Un caricabatterie collegato alla presa di corrente senza dispositivo consuma in media 0,2 – 0,25 W e, pertanto, se viene lasciato collegato durante tutto l’anno, finisce per comportare un consumo energetico compreso tra i 1.752 Wh e i 2.190 Wh.

Ciò avviene in quanto al suo interno è presente un trasformatore, ossia un componente necessario alla ricarica dei dispositivi elettronici, che consuma energia anche quando non sta ricaricando alcun device.

E se la spesa di un singolo caricabatterie costantemente collegato alla presa di corrente continua ad essere irrisoria (meno di 1 euro all’anno), bisogna considerare che in casa potrebbero esserci diversi caricatori in questa situazione.

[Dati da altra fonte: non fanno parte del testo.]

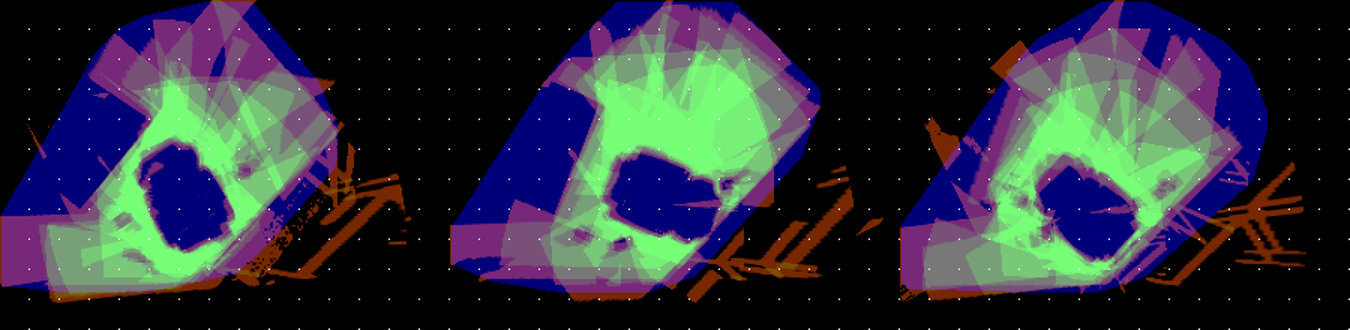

Peraltro, se tutti avessero tale abitudine, a livello globale ogni giorno si verificherebbe un notevole spreco di energia elettrica, aspetto non trascurabile in uno specifico momento storico come quello attuale in cui i costi dell’energia sono sempre più alti.

Consumi a parte, c’è anche un altro aspetto di cui bisogna tenere conto: un caricabatterie costantemente collegato alla presa di corrente potrebbe surriscaldarsi, con il conseguente rischio di esplosioni o incendi e il pericolo aumenta nel caso in cui si dovessero usare caricatori che non rispettano le normative UE.

In sostanza, se anche voi avete questa brutta abitudine, è arrivato il momento di porvi rimedio.